ペット情報
  • スコティッシュフォールド
  • 9歳
  • 4kg
  • 病名/ストルバイト尿石症
  • 薬名/トランサミン

5年前、ストルバイト尿石症と診断されました

猫がトイレを出たり入ったりウロウロしており、観察しているといつものようにしゃがんで排尿のポーズはするものの、尿が一滴も出ていませんでした。

何回か繰り返した後、少量の尿をしたのでトイレシーツを見てみると、普段と比較して赤っぽい色の尿が点々とあり、血尿だとわかりました。

猫は腎臓系が弱いので、尿閉塞になっては大変だと、トイレシーツごと持参して動物病院を受診しました。

シリンジを頂き、採尿して再度受診し、顕微鏡を覗かせていただくとストルバイトがたくさんあり、ストルバイト尿石症だと診断されました。

トランサミン錠を与えたら5日ほどで改善

ストルバイト尿石症は腎臓や膀胱内に石(ストルバイト)ができてしまい、排尿時の痛みや不快感、排尿障害をもたらします。

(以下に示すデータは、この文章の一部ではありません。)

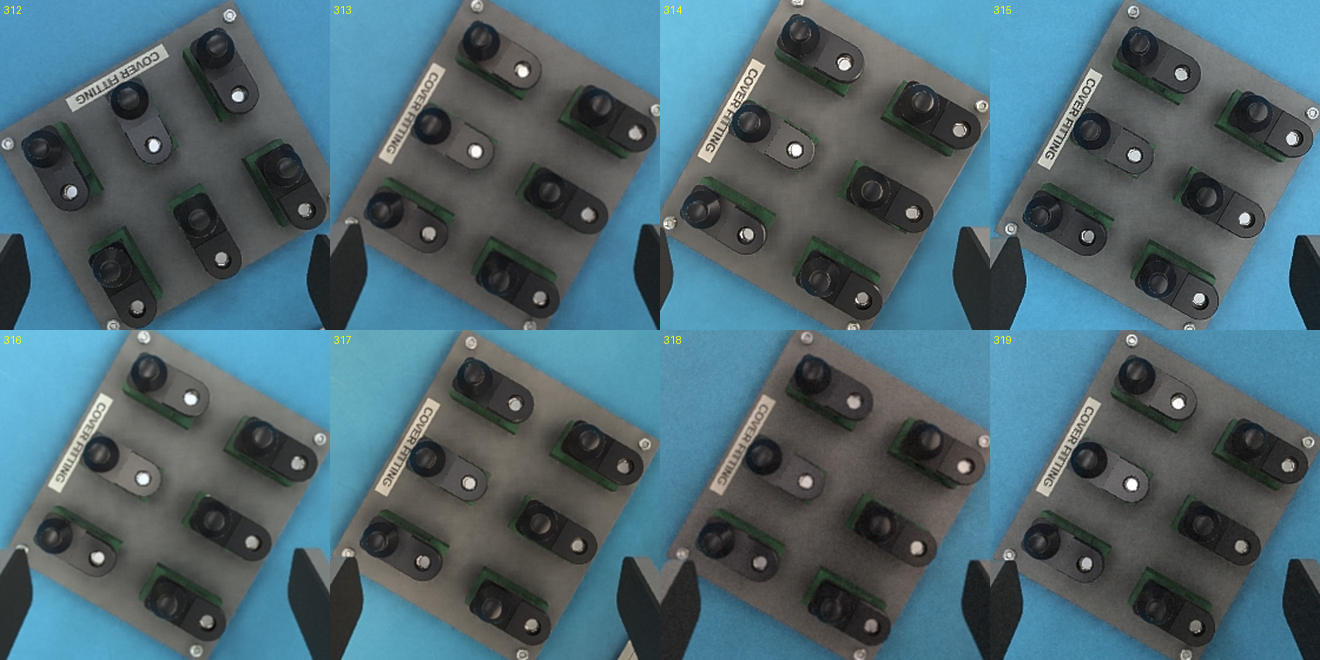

重症になると排尿ができず、尿毒症になってしまうこともあるそうです。

もともと猫には多いとのことで、遺伝的なものなのらしいとのことでした。

ただ、獣医師が周辺地域の犬猫の結石がすごく増えていて、水道水が怪しいのではないか、と仰っていたので、水道水をそのまま与えていたのを、浄水器を通してから与えるようになりました。

治療方法は風邪で喉が痛い時などに人間にも処方されるトランサミン錠を、包丁で4つに割り、一片ずつ1日2回与えました。1日に半錠の計算です。

粘膜を強くする薬ですので、膀胱内がストルバイトで傷ついてお腹がチクチクするのを緩和してくれます。10日間ほど毎朝毎晩口の中に押し込んで飲ませました。

与えてすぐに効果が出始めましたが、トイレに出たり入ったりが完全になくなったのは5日後くらい、獣医師のアドバイスで計10日間ほど飲ませました。

重症化する前に発見できてホっとしています

トイレを出たり入ったり、周辺をウロウロしている姿が痛々しかったのですが、すぐに薬が効いてくれてほっとしました。

尿閉塞までいってしまうことはメスの場合は稀のようですが、やはり重症化してしまうと外科的に処置するしかなくなってしまうので、内服薬で対応できてよかったです。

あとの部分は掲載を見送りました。